Cada viaje a África me ayuda a comprender mejor por qué nuestros misioneros tardan tanto en enviar los informes sobre los proyectos que financiamos desde Europa, por qué no responden enseguida los correos electrónicos que reciben y por qué, en definitiva, llevan otro ritmo y desarrollan otras virtudes. Nosotros valoramos la rapidez, la eficiencia, el control. Ellos conviven con la paciencia, la improvisación y un aceptable desorden. En otras palabras, no se ve de igual modo la vida desde un despacho romano conectado a internet las 24 horas a través de fibra óptica que desde una casita en la que nunca sabes si vendrá o se irá la luz, se acabará el gasoil del generador en el momento menos oportuno o una tormenta intempestiva destrozará el techo de hojas de palma. Solo comprendemos bien a una persona cuando hacemos un esfuerzo por ver las cosas como ella las ve, situarnos en su contexto y experimentar sus problemas. Muchas intransigencias nacen del desconocimiento más que de la mala voluntad.

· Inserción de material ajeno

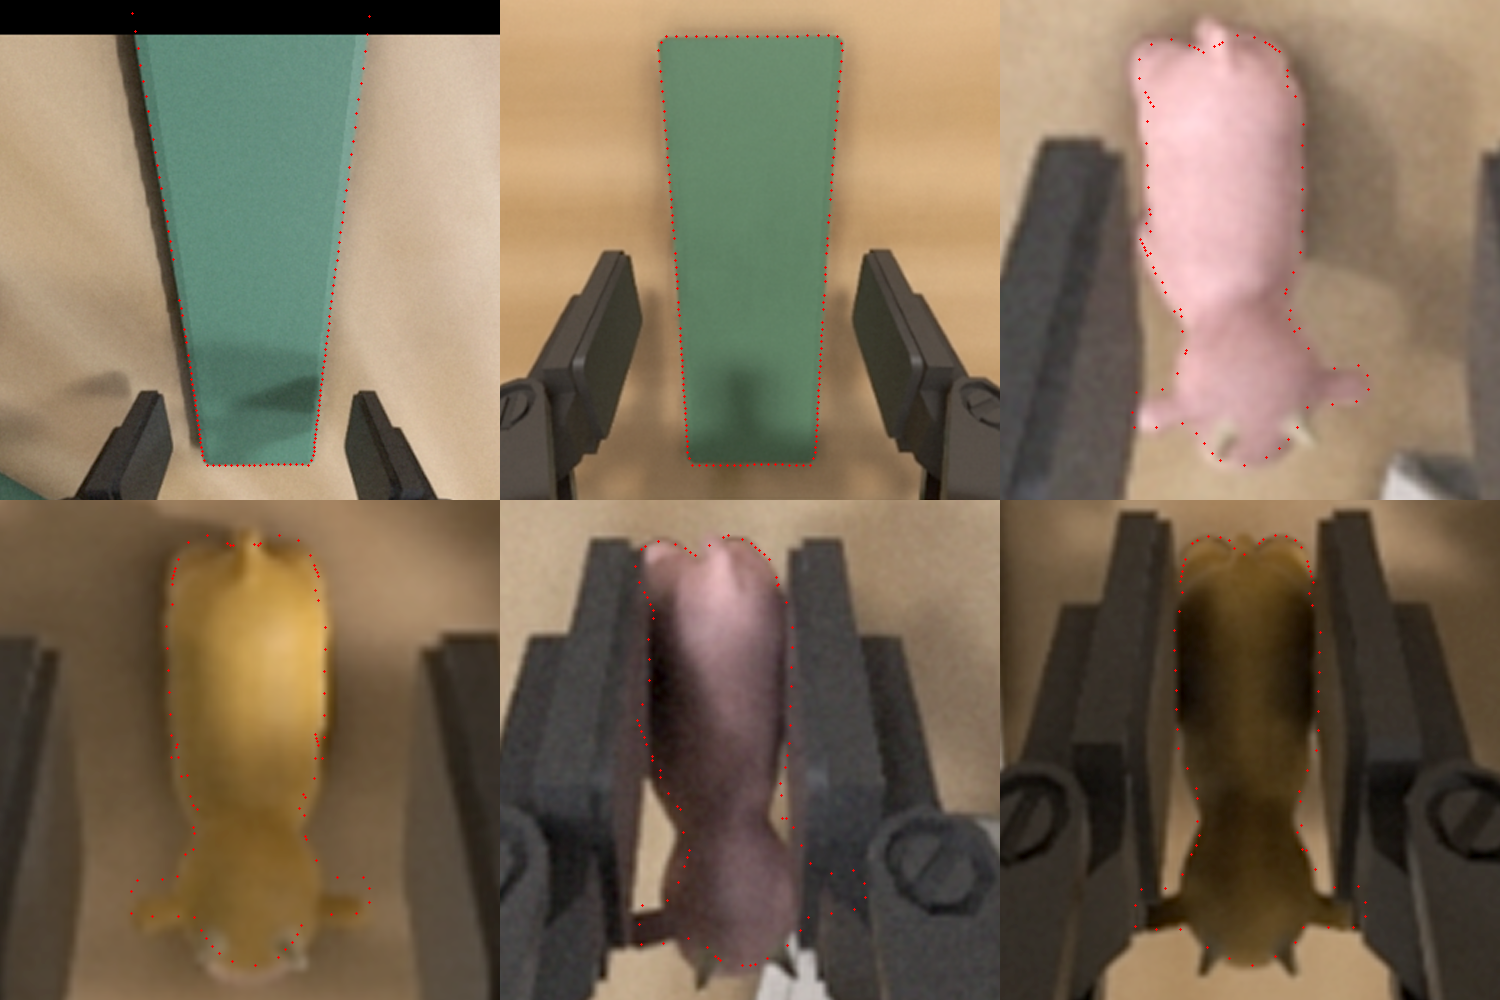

Mientras escribo estas notas me entra por la ventana el esplendor de la luna llena, perfectamente recortada sobre un cielo negrísimo. Proyecta su luz naranja sobre el mar en calma. Parece que el tiempo se detiene. ¿Para qué necesitamos la electricidad e internet si estamos disfrutando de un espectáculo increíble y gratuito?

lunes, 20 de junio de 2016

Una grieta en las paredes de la rutina

Decir que hoy es lunes parece una obviedad. Pero lo hago para señalar que, con el comienzo de la semana, volvemos a nuestra rutina, aunque en algunas partes del hemisferio norte este lunes coincide ya con el comienzo de las vacaciones estivales. En realidad, creo que el 90% de nuestra vida es pura rutina. Exagero: el 99%. Nos movemos siempre por parecidos escenarios. Frecuentamos las mismas personas. Repetimos patrones conductuales. Comemos las mismas cosas. Vemos (o no vemos) los mismos programas de televisión. Nos levantamos a una hora precisa, paseamos al perro cuando toca, usamos los mismos giros lingüísticos, etc. La liturgia de la Iglesia es también pura repetición. Se repiten las oraciones en la misa, los salmos en la Liturgia de las Horas, los cantos, las devociones… Uno tendería a pensar que en nuestra vida no hay espacio para la novedad, que todo es más de lo mismo, que un día se parece a otro como dos gotas de agua.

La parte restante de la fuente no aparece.